As the inevitable and unpostponable final battles approached—as the human war fleets prepared to reach their destinations within days of each other—the time for training kept compressing. Since they had not yet found that betterthan-Mazer commander when the fleet was ten years out, they knew that the commander, if they found him, would be ridiculously young, and Mazer prepared for command.
Then they found Ender and, a little later, Bean. They knew when Ender came to Battle School that he would have to be made ready by the age of twelve. Thus when they watched him through his monitor, they knew that they only had seven years left. That’s why they accelerated his training so radically. Having bean as possible backup gave them a bit more security, but their ultimate backup was always Mazer Rackham himself.
However, the Battle School experience had gone on long enough for the teachers to see that having children in command would not necessarily be a bad thing, as long as they could be shielded from the knowledge of what they were doing. That is bec
ause they had long since learned that, like mathematicians, soldiers slow down as they age. Nobody would follow a twelve-year-old into battle under ordinary circumstances, yet the twelve-year-old is far quicker of reflex and thought than the same person would be at thirty-two.
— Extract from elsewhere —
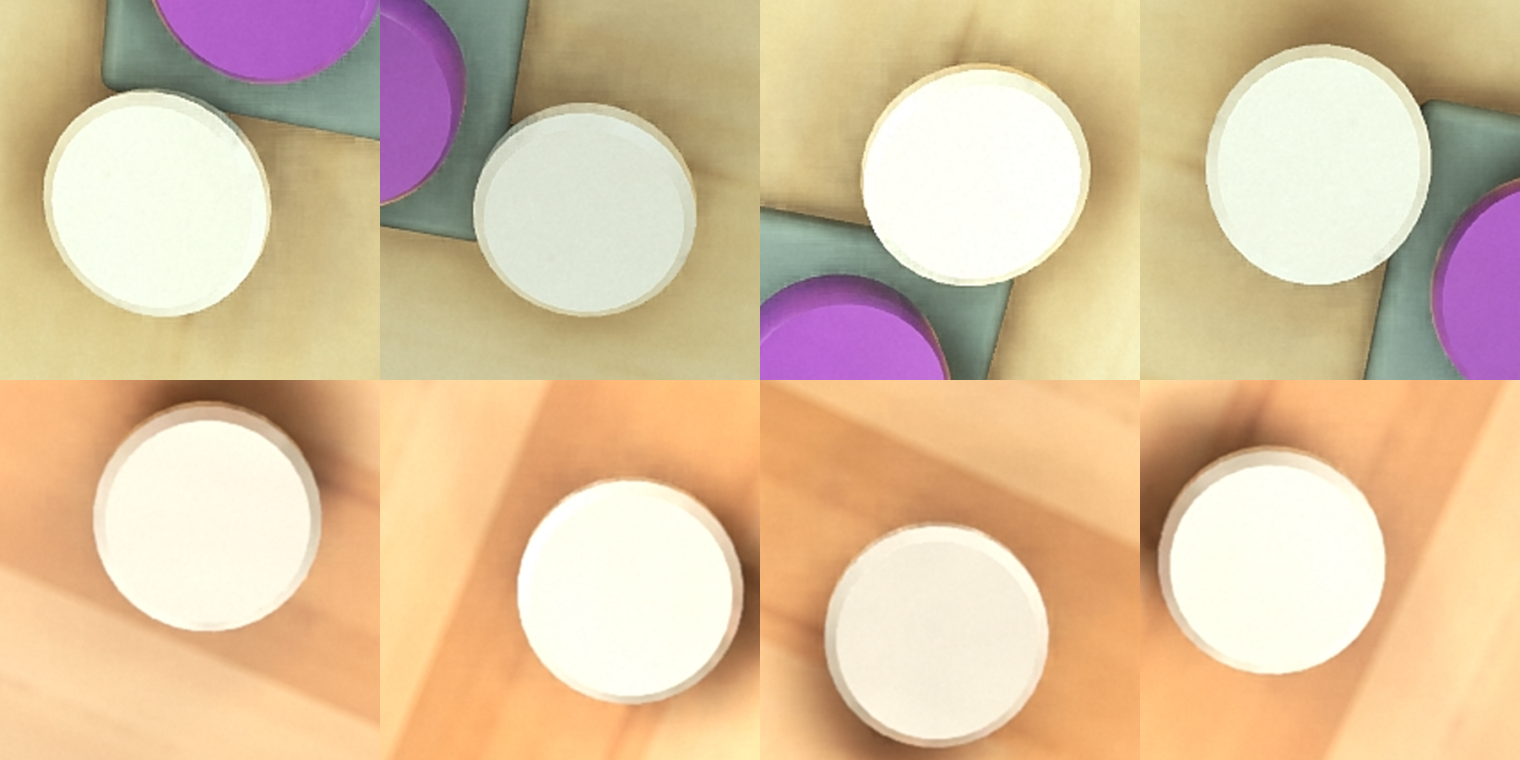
Rackham himself could see how much sharper these kids were than he was. It’s the experience adults have when children start beating them at videogames. There is a greater depth of knowledge and experience in adults, however, and that’s what the teachers in Battle School were trying to duplicate in Ender’s training. They had to put him in situations that no child would normally be placed in during Battle School, in order to give him a fund of experience that would rival Mazer’s own, and make him ready to take command when he was barely twelve years old, for, ready or not, that was when the battle fleets would reach their targets.
So, with the use of children forced upon them, they made a virtue of necessity and then set about framing the situation so that adults would follow children into battle and the children could command without knowing they were doing so. But by no means was this the original plan when Battle School was founded.
—OSC
MIRROR, MIRROR
ALETHEA KONTIS
So you’re attending Battle School with Ender and Bean. You’ve signed your name into the desk (and probably hacked into the teacher accounts) and now it’s time for more frivolous pursuits, so you log on to the game. You’ve passed the Giant’s Drink, you’ve survived Fairyland, and you’re standing at the End of the World, looking into the mirror. Who do you see? Ender? Bean? Peter? Valentine?
Mirrors are some of the most powerful objects in literature, and in fairy stories old and new in particular. Mirrors can be used for locating one’s enemy (Snow White) or defeating them (Medusa). They are handy when a fictional character needs to travel to another universe (Through the Looking Glass), reveal one’s heart’s desire (Harry Potter), or get insight into one’s true inner self (The Neverending Story).